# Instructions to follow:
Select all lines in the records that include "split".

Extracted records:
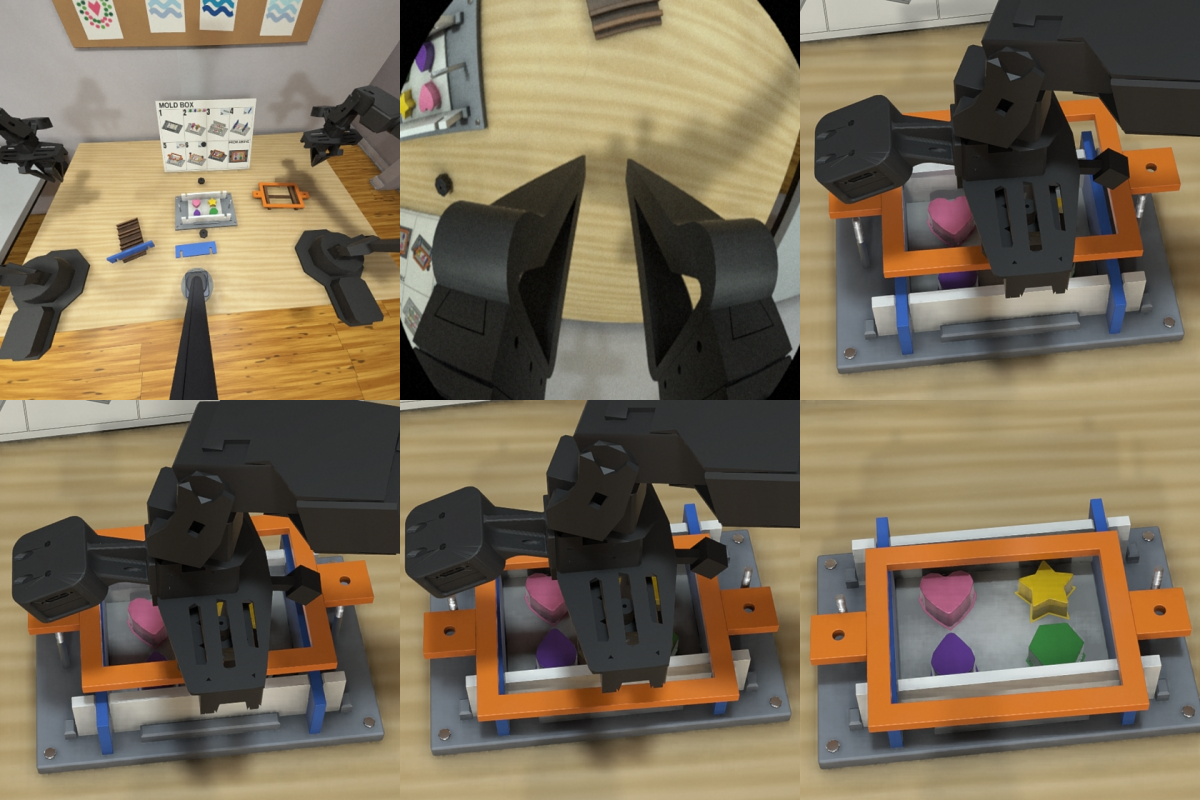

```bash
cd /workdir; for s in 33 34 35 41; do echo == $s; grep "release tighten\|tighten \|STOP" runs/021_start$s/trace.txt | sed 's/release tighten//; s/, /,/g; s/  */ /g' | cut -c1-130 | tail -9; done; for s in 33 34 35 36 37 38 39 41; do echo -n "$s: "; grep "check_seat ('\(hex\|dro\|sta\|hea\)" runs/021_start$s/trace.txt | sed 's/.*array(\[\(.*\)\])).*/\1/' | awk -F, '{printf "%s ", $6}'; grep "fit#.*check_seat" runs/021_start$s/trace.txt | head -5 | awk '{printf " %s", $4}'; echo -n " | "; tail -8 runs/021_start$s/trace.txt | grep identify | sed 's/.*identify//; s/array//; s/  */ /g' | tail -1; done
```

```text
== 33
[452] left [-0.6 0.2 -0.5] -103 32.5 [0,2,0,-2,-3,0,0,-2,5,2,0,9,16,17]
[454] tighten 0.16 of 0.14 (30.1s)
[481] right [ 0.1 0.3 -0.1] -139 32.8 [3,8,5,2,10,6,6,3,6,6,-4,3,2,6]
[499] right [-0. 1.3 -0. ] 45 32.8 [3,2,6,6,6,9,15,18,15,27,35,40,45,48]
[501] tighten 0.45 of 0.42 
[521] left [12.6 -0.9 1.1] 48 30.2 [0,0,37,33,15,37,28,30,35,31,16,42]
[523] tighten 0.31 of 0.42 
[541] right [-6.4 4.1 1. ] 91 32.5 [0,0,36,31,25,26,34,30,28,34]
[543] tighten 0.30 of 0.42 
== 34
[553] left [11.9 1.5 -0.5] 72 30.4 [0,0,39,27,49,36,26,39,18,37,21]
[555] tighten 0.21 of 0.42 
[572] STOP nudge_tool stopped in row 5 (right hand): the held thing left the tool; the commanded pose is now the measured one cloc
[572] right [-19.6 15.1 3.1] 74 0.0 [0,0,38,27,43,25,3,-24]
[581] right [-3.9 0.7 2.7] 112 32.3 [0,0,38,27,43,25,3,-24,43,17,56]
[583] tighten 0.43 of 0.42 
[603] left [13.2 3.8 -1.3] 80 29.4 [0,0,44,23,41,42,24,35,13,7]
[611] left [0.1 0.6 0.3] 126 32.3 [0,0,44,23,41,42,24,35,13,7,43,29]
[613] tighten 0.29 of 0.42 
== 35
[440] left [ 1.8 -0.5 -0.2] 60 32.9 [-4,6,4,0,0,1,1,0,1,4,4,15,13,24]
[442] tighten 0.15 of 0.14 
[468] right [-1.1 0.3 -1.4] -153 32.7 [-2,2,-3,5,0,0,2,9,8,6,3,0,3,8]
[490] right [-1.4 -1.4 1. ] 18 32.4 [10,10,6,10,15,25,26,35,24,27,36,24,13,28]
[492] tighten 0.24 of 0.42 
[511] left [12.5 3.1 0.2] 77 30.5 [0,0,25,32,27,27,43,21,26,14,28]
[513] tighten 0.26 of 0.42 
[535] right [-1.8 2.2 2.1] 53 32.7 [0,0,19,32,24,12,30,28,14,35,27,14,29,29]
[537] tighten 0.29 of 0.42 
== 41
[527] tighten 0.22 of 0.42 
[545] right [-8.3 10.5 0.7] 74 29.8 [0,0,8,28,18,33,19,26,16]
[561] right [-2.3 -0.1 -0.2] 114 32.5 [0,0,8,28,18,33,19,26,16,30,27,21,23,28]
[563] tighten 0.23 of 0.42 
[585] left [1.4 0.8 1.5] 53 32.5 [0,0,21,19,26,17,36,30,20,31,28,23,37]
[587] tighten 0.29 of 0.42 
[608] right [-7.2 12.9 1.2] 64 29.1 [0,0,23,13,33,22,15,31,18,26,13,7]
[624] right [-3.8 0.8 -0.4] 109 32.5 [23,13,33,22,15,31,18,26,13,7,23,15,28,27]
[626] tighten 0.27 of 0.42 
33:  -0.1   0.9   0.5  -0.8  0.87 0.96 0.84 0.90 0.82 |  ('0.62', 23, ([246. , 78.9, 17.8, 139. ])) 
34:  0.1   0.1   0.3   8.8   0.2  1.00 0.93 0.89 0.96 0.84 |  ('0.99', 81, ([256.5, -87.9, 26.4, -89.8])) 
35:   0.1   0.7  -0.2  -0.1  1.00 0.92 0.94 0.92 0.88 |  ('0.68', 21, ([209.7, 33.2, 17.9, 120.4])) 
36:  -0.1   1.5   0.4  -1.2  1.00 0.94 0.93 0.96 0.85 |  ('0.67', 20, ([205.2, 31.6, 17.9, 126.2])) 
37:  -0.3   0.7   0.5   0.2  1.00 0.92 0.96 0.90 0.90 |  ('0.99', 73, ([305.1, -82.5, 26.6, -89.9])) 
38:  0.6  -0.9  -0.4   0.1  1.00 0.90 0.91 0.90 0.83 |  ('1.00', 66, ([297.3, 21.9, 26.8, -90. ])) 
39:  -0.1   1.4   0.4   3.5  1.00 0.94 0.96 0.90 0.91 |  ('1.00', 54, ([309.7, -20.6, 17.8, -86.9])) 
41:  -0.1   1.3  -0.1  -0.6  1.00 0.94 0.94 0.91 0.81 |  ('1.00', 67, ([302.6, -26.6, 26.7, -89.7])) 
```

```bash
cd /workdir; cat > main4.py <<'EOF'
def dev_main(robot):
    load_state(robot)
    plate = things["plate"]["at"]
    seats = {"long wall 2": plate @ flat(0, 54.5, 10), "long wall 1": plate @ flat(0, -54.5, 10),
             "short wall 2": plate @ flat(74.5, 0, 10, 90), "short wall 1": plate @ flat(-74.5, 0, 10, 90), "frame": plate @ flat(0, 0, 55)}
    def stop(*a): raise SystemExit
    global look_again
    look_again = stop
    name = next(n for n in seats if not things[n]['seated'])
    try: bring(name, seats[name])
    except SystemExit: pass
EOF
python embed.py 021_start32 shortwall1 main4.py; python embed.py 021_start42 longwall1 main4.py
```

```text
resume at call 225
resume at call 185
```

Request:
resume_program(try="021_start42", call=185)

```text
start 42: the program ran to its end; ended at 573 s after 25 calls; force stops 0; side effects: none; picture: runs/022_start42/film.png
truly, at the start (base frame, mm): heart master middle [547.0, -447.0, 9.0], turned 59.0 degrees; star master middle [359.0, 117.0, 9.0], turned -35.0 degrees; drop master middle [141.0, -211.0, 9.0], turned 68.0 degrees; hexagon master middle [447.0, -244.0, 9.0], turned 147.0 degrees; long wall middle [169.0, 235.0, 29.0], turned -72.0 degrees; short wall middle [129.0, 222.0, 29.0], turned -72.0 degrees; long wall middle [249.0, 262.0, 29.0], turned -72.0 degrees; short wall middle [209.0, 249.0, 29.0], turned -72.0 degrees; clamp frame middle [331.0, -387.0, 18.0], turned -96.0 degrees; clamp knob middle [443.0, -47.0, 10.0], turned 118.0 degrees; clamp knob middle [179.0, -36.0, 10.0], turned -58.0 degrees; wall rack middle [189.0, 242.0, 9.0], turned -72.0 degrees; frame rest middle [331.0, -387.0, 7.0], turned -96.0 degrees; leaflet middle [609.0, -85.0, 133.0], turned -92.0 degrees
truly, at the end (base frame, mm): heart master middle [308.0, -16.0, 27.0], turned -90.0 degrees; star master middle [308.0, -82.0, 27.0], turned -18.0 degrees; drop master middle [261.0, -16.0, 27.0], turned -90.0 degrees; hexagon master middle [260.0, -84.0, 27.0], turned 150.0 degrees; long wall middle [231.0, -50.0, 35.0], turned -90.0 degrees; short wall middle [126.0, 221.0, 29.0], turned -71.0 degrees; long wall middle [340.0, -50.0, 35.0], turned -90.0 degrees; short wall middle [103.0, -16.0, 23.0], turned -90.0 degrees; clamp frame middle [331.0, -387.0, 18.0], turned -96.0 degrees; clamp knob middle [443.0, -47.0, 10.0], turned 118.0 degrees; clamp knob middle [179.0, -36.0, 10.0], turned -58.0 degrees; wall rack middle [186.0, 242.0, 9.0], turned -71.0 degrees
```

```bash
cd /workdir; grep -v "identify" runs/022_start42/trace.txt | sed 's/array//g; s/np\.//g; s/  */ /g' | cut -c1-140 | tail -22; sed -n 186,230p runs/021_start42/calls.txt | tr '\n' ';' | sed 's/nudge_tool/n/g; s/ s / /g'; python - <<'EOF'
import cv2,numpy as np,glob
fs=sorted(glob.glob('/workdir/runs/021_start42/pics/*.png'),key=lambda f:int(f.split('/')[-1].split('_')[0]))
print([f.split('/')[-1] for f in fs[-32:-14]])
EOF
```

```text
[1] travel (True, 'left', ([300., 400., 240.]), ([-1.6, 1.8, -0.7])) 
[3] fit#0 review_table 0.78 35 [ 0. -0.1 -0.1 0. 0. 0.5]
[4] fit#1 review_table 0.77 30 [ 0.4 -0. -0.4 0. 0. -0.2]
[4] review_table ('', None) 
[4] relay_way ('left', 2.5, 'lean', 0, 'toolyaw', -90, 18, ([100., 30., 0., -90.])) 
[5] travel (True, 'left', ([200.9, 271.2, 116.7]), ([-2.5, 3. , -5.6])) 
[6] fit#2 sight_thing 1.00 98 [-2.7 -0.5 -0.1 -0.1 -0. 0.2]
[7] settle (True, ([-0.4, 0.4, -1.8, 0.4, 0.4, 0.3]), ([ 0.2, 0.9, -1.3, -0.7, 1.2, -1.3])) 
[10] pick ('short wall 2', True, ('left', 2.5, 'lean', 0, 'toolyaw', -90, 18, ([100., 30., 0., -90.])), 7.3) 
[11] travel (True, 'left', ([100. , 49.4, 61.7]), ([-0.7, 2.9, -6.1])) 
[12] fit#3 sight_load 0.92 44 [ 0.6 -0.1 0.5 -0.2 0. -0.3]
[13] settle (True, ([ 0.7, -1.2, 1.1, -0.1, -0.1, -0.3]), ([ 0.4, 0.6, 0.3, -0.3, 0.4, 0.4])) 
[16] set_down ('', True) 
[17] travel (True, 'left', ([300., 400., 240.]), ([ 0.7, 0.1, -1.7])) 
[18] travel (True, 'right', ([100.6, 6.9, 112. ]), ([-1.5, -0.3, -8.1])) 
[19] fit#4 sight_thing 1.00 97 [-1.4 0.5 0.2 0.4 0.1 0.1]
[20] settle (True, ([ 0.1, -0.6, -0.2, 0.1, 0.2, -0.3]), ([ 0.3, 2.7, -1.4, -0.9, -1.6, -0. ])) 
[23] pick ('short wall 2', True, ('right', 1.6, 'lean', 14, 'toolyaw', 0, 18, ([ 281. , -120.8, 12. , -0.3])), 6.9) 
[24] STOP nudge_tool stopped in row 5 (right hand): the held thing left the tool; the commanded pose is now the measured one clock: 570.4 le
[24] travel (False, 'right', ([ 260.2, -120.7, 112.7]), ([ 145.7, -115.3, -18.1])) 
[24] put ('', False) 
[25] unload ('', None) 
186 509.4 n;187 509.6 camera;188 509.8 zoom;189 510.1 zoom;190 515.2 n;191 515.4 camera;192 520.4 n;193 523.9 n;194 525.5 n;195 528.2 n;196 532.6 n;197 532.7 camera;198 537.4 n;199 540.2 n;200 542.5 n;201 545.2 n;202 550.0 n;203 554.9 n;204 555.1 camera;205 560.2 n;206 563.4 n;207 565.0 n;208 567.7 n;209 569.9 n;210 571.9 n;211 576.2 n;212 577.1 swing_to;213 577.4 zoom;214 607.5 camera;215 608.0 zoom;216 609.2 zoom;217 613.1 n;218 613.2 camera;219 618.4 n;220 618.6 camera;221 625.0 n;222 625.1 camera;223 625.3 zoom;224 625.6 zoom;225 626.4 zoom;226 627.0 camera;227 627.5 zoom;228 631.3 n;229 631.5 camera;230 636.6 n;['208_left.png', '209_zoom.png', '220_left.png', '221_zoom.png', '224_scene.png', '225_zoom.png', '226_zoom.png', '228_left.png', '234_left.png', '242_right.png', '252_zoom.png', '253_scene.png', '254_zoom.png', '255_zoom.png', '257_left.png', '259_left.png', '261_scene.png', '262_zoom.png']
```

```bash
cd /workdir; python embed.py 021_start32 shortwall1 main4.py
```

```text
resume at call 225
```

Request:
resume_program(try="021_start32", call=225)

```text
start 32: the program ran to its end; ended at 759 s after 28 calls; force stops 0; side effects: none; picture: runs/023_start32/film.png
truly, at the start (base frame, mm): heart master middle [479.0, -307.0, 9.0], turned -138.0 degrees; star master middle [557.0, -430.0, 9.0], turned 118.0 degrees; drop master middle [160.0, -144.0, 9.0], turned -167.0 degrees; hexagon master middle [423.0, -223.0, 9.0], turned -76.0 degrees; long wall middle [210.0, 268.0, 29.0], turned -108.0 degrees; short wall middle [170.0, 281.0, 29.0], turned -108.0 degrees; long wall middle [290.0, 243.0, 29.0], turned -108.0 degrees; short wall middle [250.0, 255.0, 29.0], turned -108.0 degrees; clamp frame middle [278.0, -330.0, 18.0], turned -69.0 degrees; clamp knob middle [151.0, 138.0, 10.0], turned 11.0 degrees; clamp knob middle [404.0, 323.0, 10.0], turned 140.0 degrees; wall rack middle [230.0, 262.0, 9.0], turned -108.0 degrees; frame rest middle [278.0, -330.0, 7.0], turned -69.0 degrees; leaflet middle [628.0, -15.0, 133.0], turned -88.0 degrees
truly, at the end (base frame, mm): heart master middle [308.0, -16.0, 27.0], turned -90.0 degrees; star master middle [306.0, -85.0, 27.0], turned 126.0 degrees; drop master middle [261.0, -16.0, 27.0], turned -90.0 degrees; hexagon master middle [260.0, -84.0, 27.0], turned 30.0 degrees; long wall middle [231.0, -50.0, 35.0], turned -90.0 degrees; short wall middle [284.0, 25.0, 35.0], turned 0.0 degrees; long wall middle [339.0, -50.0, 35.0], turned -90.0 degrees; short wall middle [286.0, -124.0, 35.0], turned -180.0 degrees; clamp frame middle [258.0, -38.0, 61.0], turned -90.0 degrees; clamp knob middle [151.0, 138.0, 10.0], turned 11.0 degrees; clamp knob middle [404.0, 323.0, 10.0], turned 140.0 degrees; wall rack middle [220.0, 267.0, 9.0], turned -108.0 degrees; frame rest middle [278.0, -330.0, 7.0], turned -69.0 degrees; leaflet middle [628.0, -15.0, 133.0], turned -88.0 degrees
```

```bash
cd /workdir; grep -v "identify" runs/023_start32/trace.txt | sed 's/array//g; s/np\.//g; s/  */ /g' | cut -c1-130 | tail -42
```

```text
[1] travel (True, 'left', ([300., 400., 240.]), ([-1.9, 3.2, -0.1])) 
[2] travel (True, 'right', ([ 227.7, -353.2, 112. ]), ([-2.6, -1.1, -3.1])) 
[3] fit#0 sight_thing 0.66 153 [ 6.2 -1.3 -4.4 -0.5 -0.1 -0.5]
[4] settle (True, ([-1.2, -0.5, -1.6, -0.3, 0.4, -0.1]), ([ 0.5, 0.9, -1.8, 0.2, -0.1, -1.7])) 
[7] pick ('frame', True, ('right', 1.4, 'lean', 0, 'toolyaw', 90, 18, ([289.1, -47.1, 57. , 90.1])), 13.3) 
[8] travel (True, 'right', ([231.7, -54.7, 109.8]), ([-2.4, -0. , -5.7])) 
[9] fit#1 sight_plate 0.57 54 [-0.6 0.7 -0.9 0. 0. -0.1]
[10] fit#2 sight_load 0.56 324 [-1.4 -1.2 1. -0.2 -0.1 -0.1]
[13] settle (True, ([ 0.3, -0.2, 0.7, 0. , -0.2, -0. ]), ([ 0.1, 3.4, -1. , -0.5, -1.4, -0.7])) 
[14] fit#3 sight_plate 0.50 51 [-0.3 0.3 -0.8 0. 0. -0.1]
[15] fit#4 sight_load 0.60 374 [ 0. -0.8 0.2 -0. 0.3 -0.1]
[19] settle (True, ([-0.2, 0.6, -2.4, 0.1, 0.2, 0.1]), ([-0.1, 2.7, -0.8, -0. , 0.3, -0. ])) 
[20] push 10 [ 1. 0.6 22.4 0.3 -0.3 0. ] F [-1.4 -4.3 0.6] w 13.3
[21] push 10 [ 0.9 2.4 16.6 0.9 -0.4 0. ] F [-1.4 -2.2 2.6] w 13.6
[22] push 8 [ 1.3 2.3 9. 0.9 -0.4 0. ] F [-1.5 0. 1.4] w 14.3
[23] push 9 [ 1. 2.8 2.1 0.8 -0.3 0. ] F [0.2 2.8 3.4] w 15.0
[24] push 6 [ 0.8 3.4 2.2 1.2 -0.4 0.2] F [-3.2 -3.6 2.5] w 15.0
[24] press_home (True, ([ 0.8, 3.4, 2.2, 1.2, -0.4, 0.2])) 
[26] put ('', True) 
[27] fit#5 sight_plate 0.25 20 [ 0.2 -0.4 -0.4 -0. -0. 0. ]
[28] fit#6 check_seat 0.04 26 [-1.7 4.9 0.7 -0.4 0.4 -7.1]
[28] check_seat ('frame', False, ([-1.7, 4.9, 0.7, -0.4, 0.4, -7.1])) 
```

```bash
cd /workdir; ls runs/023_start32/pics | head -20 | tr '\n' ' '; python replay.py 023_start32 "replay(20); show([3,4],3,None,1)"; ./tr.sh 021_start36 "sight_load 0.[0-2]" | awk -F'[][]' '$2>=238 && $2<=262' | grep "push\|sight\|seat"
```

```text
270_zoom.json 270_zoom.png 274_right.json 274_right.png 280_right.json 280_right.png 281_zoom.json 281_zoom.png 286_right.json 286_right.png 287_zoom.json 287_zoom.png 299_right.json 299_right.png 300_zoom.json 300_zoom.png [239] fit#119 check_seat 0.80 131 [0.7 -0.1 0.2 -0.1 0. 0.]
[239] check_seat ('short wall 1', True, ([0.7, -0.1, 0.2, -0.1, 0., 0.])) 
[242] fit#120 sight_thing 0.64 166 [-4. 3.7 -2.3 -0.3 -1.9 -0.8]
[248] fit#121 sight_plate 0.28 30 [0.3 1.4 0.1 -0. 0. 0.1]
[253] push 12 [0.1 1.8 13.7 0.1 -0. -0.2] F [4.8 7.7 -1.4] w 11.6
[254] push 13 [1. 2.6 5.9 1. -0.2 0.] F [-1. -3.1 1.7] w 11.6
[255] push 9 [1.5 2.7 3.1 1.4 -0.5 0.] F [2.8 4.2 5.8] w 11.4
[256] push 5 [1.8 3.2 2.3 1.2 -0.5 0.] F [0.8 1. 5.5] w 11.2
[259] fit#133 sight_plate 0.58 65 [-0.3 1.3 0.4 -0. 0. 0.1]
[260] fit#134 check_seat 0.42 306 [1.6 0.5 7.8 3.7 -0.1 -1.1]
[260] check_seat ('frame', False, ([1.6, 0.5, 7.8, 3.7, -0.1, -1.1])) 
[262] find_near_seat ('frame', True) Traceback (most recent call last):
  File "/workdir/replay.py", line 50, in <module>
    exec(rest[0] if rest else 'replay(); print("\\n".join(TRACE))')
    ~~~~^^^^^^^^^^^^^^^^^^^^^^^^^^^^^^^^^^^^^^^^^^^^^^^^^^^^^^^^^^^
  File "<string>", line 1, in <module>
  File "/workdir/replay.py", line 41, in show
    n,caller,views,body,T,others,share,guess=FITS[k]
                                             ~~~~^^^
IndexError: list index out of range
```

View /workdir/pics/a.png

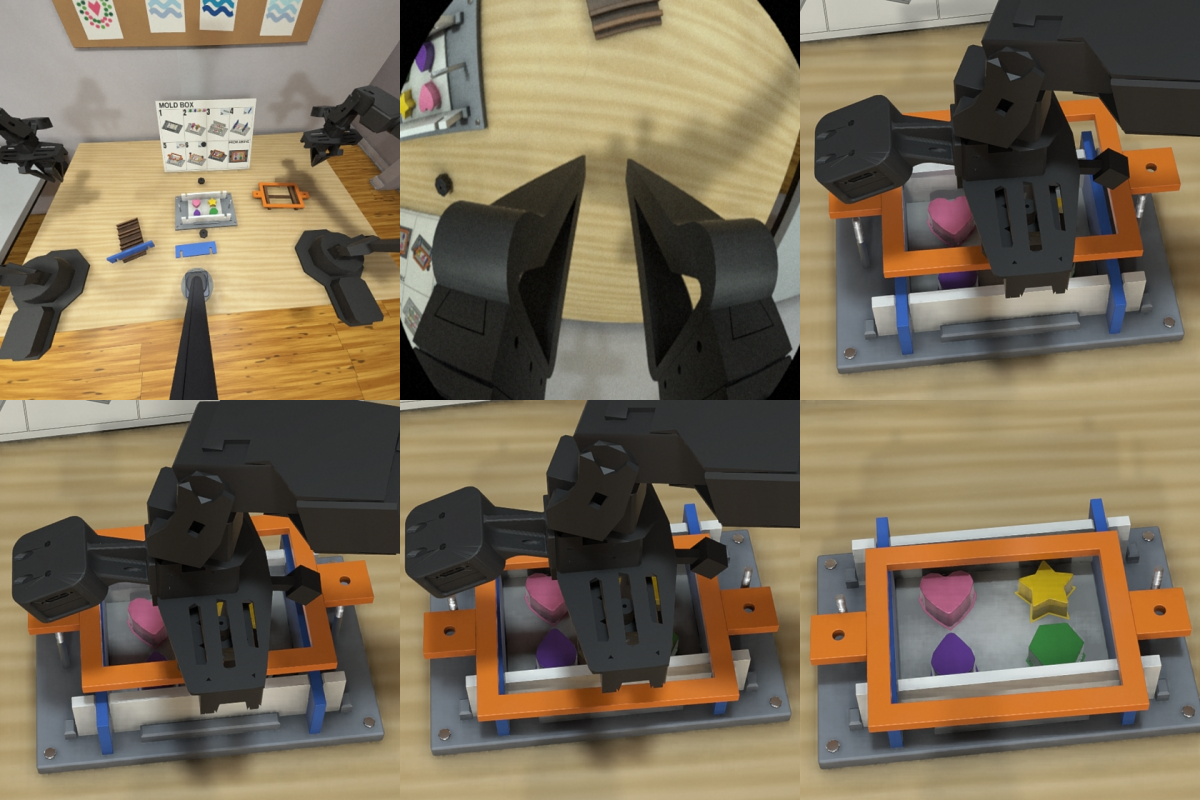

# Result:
fs=sorted(glob.glob('/workdir/runs/021_start42/pics/*.png'),key=lambda f:int(f.split('/')[-1].split('_')[0]))
print([f.split('/')[-1] for f in fs[-32:-14]])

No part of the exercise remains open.